Juan Andrés Blanco recuerda, en particular, el papel del presidente provincial de entonces, Luis Cid (Alianza Popular), pero también del alcalde socialista de la época, Andrés Luis Calvo, o del director general de Caja Zamora, Miguel de Unamuno. De sus manos salió el primer convenio para que la ciudad contase con una sede de la UNED. Una vez puestas esas bases, ya no había marcha atrás. Habían pasado algunos años desde las primeras intentonas, pero finalmente se iba a conseguir. Al inicio del verano de 1986, hace ahora 40 años, la Universidad Nacional de Educación a Distancia llegó a la ciudad.
A partir de ahí, en unos meses, todo tomó forma. Se creó un comité asesor y se establecieron las normas para escoger a los responsables del centro y a los primeros profesores tutores.
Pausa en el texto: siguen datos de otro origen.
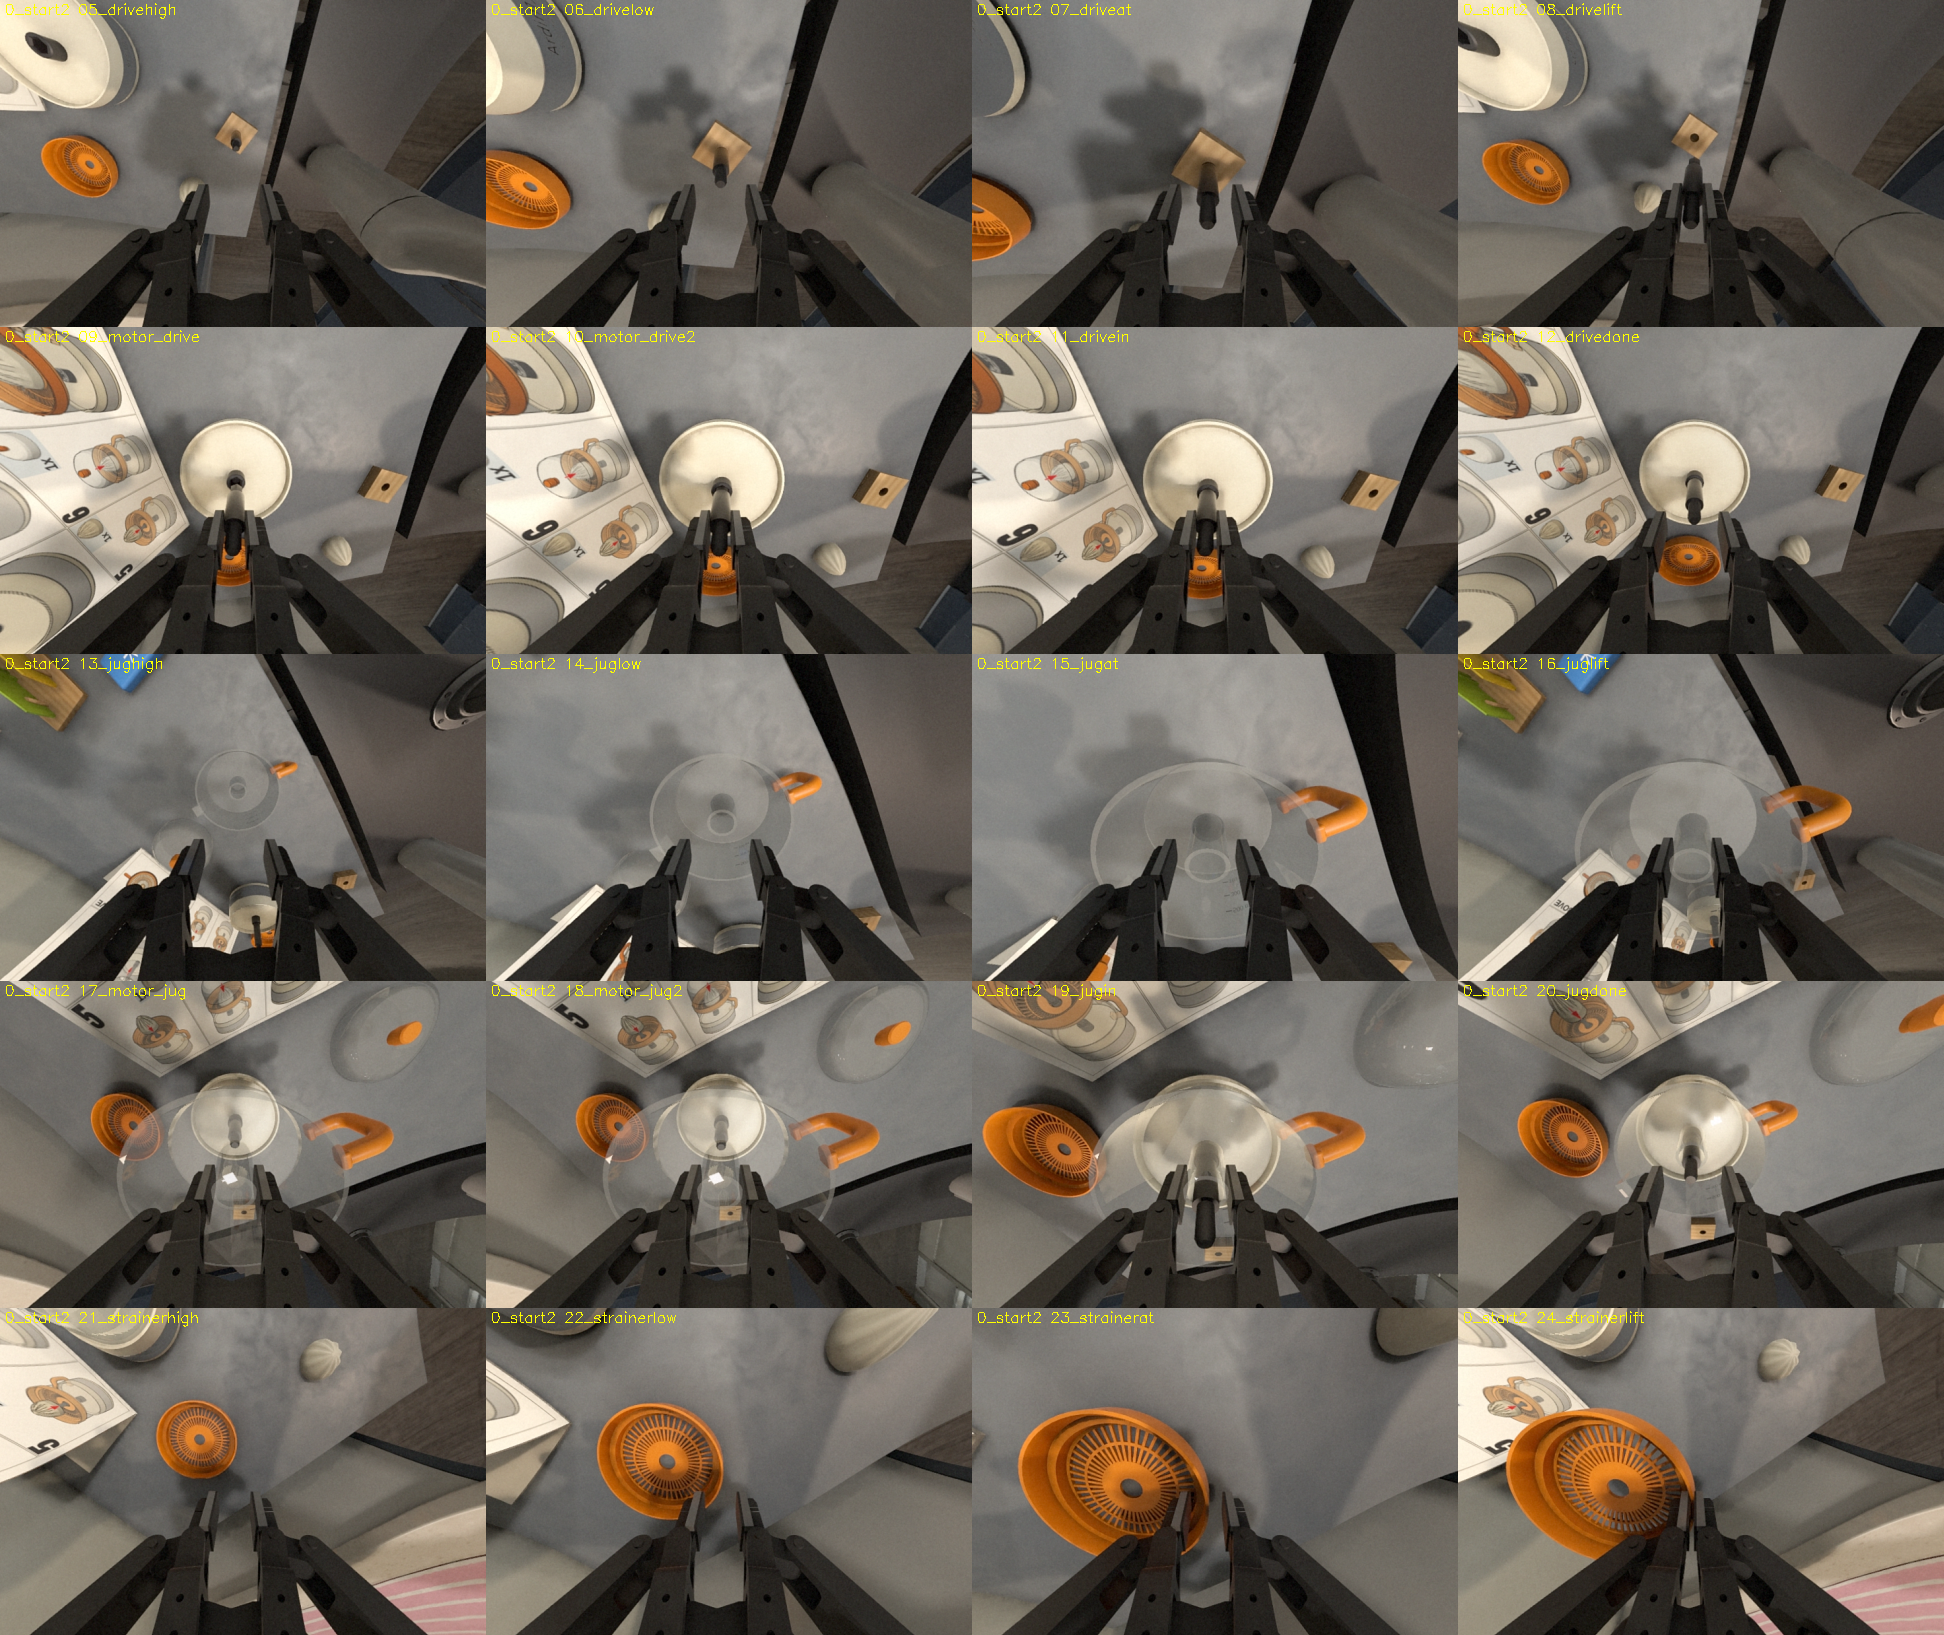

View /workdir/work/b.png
El primer director fue Antonio López Santos, procedente de Sarracín. A su lado, como subdirector y secretario, se quedó Juan Andrés Blanco, de Otero de Bodas. Dos zamoranos de dos pueblos vecinos para impulsar el nuevo proyecto educativo. Los estudiantes de la provincia ya no se tenían que matricular en Palencia, sino en casa. En el primer curso fueron 398 alumnos.
La entonces rectora de la UNED, Elisa Pérez Vera, acudió a la apertura del curso académico cuya actividad arrancó en las dependencias de la Universidad Laboral. Fue allí donde funcionó el centro asociado durante los primeros años. Las noticias de la época hablan de un lugar provisional, con falta progresiva de espacio, habida cuenta de que rápidamente se alcanzaron las mil matrículas al año. Aun así, no fue hasta 1991 cuando el Colegio Universitario se convirtió en el hogar de la UNED en Zamora.

Juan Andrés Blanco, que se convirtió formalmente en director en el año 1989, insiste en el apoyo decidido de la Diputación de la época para consolidar el proyecto. No en vano, del presupuesto de 31 millones de pesetas del patronato original (186.000 euros), dos tercios procedían de la institución provincial. También la sede central ha sostenido durante años al centro, «incluso en los tiempos de mayor dificultad».
Ahora, Zamora mantiene 1.700 alumnos matriculados en estudios de grado o de máster. A esos estudiantes hay que sumar los del proyecto senior y los de las actividades de extensión académica. Incluso, el último director de la UNED en la provincia, Antonio Rodríguez, que cesó en el cargo hace apenas unas semanas, deslizó hace algún tiempo la necesidad de disponer de más espacios en el marco del crecimiento del proyecto, que también cuenta con aulas vinculadas en lugares como Benavente, Ciudad Rodrigo y Béjar.
«Yo creo que la UNED ha jugado un papel muy significativo en el medio rural y también en Zamora capital», remacha Juan Andrés Blanco, que defiende la «flexibilidad» a la hora de estudiar combinada con «el nivel de exigencia muy cuidado» por parte de la institución académica, que este viernes clausura un curso más con un acto en el Teatro Ramos Carrión que servirá también para conmemorar 40 años de trayectoria. Desde las primeras intentonas en los Gobiernos de Suárez hasta donde alcance.